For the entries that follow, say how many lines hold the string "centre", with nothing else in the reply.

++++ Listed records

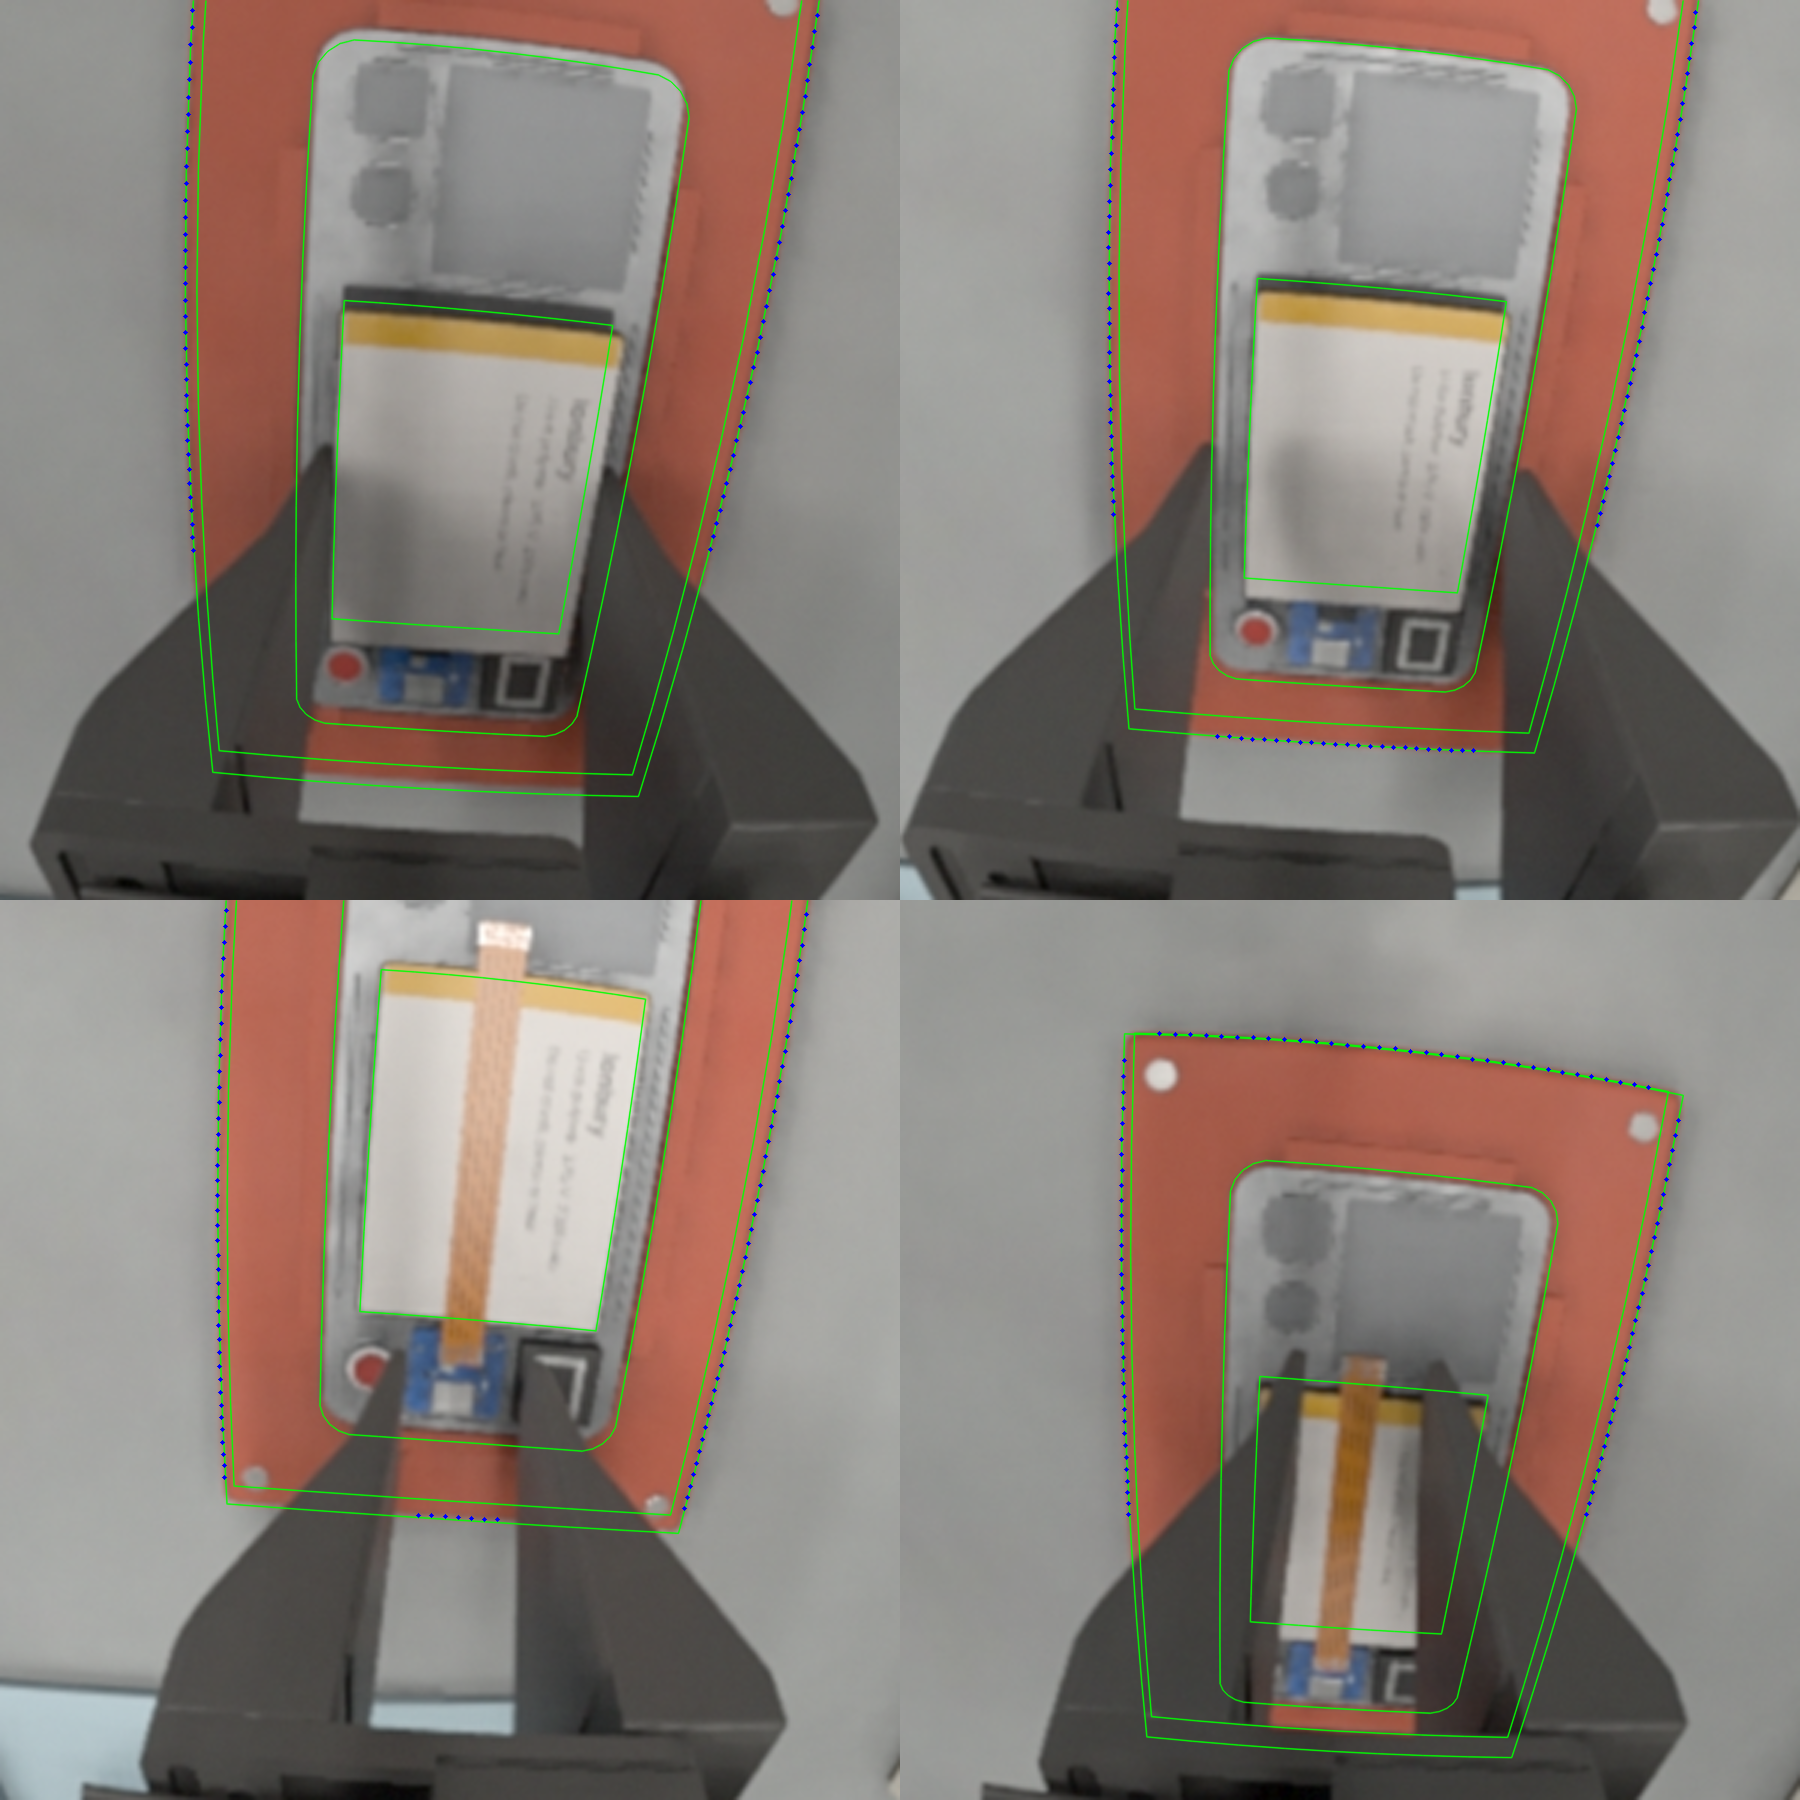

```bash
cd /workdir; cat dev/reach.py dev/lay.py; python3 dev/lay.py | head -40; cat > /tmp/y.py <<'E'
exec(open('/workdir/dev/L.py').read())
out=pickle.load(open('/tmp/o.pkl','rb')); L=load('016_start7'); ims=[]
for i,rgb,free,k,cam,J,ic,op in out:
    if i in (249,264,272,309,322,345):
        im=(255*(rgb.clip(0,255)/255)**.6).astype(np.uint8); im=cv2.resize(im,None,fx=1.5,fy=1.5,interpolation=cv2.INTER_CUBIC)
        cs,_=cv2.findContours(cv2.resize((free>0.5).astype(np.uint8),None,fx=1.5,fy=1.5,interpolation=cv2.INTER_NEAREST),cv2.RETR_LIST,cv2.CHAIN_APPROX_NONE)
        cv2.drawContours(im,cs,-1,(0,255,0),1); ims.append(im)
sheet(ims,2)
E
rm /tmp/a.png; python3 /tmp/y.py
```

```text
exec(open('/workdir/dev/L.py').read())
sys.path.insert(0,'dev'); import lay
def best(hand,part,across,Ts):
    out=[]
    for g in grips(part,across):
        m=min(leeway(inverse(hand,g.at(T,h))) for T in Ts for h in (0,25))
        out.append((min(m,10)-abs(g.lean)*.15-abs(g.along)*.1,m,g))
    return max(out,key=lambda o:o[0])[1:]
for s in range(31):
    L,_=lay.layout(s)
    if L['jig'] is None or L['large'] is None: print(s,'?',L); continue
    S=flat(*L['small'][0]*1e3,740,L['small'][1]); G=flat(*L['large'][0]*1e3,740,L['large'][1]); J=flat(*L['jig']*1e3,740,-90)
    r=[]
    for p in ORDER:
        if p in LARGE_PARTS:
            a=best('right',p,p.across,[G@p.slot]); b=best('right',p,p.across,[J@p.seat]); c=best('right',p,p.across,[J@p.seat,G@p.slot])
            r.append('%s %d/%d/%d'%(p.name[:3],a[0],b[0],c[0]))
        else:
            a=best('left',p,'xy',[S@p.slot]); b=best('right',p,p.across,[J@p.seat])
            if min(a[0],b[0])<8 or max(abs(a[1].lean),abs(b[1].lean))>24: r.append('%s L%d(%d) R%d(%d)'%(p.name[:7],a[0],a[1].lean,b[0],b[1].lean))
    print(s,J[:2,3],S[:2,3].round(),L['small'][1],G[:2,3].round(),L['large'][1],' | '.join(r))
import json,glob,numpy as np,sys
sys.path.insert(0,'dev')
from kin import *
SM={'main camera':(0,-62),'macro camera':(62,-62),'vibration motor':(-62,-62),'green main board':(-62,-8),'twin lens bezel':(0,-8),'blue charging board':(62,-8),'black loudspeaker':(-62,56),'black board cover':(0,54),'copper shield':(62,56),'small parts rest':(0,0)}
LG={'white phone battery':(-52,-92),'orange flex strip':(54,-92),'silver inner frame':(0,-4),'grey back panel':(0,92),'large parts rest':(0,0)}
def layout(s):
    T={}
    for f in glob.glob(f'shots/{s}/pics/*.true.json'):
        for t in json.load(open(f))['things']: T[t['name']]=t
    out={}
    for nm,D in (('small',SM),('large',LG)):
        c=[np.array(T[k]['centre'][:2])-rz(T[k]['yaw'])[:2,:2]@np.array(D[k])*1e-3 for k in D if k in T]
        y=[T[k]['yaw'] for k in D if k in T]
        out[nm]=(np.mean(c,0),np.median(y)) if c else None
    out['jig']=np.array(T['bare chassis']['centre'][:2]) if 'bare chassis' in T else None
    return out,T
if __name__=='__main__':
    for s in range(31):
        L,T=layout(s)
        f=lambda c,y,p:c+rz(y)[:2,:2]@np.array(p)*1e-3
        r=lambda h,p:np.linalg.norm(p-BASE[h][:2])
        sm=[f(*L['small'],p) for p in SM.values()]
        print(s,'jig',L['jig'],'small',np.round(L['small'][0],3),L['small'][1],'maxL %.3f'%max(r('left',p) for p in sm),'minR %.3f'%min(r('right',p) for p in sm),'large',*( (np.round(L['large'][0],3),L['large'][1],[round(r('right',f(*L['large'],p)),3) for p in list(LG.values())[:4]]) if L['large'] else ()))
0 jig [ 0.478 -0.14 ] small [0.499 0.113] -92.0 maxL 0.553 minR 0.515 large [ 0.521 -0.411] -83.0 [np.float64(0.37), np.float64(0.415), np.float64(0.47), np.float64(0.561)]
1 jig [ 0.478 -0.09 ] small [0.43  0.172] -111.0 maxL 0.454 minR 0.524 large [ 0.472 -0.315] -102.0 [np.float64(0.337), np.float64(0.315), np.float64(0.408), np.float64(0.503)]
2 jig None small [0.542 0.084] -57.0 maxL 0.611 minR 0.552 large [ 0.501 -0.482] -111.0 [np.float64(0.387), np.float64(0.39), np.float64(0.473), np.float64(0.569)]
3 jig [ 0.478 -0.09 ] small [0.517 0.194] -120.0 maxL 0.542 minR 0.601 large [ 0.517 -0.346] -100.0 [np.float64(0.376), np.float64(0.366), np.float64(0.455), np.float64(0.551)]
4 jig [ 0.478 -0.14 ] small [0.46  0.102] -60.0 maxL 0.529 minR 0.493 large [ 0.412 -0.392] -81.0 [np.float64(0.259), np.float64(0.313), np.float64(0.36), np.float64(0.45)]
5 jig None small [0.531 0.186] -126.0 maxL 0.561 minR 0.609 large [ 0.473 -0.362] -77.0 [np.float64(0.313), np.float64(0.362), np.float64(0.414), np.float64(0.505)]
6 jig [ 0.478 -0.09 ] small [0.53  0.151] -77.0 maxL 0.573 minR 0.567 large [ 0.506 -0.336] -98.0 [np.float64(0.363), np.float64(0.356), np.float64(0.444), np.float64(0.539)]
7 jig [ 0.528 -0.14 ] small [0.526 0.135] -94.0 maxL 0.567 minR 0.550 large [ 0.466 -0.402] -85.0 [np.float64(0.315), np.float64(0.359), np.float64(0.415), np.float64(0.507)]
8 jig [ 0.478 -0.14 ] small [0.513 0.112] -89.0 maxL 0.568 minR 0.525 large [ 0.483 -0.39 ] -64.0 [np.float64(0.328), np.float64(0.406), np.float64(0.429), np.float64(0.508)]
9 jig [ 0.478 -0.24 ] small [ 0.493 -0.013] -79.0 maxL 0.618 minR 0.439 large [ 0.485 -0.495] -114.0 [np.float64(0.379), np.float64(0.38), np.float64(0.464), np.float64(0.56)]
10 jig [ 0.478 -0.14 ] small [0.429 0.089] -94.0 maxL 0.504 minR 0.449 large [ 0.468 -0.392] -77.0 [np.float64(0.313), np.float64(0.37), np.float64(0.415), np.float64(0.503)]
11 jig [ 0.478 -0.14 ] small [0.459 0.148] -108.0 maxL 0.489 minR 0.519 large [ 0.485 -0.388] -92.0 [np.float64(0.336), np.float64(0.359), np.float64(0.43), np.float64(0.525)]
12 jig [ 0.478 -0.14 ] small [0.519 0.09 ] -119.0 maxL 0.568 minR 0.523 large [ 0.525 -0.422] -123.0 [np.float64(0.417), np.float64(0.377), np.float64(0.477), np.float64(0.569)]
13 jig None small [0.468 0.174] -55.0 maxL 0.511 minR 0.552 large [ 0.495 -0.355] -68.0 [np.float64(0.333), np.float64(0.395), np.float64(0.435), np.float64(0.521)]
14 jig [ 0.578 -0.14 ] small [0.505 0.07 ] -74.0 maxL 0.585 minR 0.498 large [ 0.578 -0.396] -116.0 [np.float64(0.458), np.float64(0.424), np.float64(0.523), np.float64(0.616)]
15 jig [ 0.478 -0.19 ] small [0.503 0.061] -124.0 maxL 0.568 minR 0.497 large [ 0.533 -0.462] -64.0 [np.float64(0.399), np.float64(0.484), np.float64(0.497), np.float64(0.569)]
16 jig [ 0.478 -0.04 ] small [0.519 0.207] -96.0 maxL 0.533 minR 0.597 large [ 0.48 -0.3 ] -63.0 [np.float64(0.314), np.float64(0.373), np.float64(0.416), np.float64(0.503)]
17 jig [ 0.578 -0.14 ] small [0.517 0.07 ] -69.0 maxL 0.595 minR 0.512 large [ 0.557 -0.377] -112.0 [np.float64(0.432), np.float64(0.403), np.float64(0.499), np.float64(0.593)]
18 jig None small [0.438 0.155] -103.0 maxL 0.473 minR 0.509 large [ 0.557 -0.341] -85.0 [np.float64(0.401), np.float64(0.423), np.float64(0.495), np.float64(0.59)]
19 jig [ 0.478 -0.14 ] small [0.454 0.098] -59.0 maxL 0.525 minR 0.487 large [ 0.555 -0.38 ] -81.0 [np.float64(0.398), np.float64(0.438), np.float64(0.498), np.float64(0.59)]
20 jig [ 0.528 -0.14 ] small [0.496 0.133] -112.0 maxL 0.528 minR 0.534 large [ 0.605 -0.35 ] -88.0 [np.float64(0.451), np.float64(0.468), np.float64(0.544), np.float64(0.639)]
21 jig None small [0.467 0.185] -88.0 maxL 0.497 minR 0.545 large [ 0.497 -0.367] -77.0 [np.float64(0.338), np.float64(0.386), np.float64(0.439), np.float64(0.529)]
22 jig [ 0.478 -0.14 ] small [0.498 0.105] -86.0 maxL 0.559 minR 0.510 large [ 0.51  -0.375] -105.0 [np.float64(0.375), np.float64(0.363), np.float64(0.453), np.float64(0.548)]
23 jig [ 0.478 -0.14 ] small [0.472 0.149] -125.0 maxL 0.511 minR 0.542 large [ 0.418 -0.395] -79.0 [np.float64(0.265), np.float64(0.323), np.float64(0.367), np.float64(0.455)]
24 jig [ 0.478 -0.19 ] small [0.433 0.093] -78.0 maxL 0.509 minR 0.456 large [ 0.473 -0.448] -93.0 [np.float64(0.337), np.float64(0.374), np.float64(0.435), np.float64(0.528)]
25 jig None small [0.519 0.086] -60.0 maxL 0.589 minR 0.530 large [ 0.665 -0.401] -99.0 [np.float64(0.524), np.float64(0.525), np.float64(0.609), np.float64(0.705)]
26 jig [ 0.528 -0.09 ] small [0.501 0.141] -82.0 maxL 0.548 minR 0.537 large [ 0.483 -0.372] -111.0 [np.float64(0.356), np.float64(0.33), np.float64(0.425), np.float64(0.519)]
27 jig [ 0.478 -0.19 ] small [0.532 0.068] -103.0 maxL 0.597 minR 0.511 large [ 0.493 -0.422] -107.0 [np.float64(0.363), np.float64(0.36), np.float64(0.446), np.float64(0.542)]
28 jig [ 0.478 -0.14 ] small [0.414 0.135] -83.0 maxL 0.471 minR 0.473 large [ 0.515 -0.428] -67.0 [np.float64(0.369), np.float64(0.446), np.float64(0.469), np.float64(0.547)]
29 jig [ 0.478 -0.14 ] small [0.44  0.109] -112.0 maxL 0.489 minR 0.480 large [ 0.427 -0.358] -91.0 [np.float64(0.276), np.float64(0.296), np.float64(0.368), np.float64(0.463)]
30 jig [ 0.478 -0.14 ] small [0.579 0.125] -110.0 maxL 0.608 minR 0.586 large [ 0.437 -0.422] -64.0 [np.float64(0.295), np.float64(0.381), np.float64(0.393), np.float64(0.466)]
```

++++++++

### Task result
2